Whatever happened to civil discourse?

ANGER: Better to listen and respond in a civil manner.

I DON’T normally quote favourably from religious publications, but a while back I set aside an unusually intelligent piece written for the Salvation Army’s The War Cry by Rivera Su who called for calm and civil language ahead of the US presidential election.
Sun wrote: “Discourse is the foundation of democracy. The ability to have a respectful and informed conversation about politics – in the post office, our homes, on the media, with friends, family or with total strangers – is essential for a society that prizes the ideals of liberty and freedom.
“If we are not free to converse without being verbally assaulted, insulted and screamed at, what does that say about the content of our character? Is it really so hard to engage in the practices of being curious about our differences, asking questions, listening and responding in a sane and civil manner?”
Already things were hotting up, with Trump using the most obnoxious rhetoric to attack his opponents. We all see now that a president whose neck size exceeds his IQ has propelled America into a very dark place indeed where a tsunami of intolerance has been unleashed against vast swathes of the population.
Pipe bombs being sent by one of his more deranged supporters to people like Barack Obama and actor Robert De Niro, the massacre of 11 people in a Pittsburgh synagogue and the gassing of refugees are the latest examples of the lunacy that has overtaken the country.
Meanwhile Brexit has done immense damage to the UK, with discourse on both sides reaching unprecedented levels of hysteria.
I’ve nothing against sarcasm and insults per se but It’s the poor quality of the language used that that irritates me most. Put-downs now being traded are completely lacking in subtlety, with the F-bomb being dropped into every sentence.

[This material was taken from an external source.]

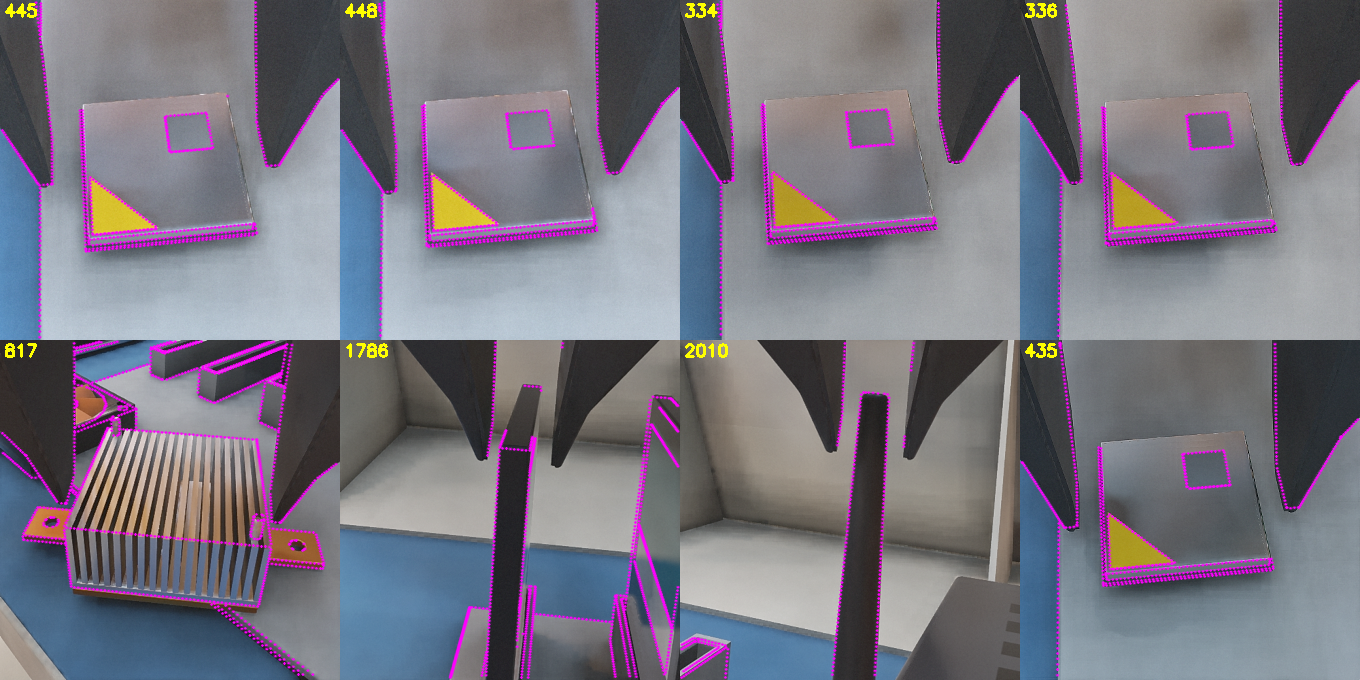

Insults, of course, have been bandied about since biblical times. Elijah, for example, told the priests of Baal. “Perhaps your god is sleeping, or maybe he’s off relieving himself somewhere,” he suggested (2 Kings 18:27).
And Shakespeare was renowned for his insults. ‘Thine face is not worth sunburning’, ‘Thou art as fat as butter’ and ‘Thou art unfit for any place but hell.’
Centuries later when boxer Joe Frazier said of Muhammad Ali ‘he’s a phoney, using his blackness to get his way,’ Ali retorted ‘Joe Frazier is so ugly he should donate his face to the US Bureau of Wildlife.’
When Noel Coward told US writer and playwright Edna Ferber that she ‘almost looks like a man,’ she came back with ‘so do you.’
Actress Mae West said of a fella she met that ‘his mother should have thrown him away and kept the stork’; and when a woman said to Winston Churchill ‘You’re drunk. And what’s more you’re disgustingly drunk,’ he replied ‘You’re ugly. And what’s more you’re disgustingly ugly. But in the morning I shall be sober and you’ll still be ugly.’
Oh, for a return to a time when invective was at its most entertaining when people had a better command of the English language.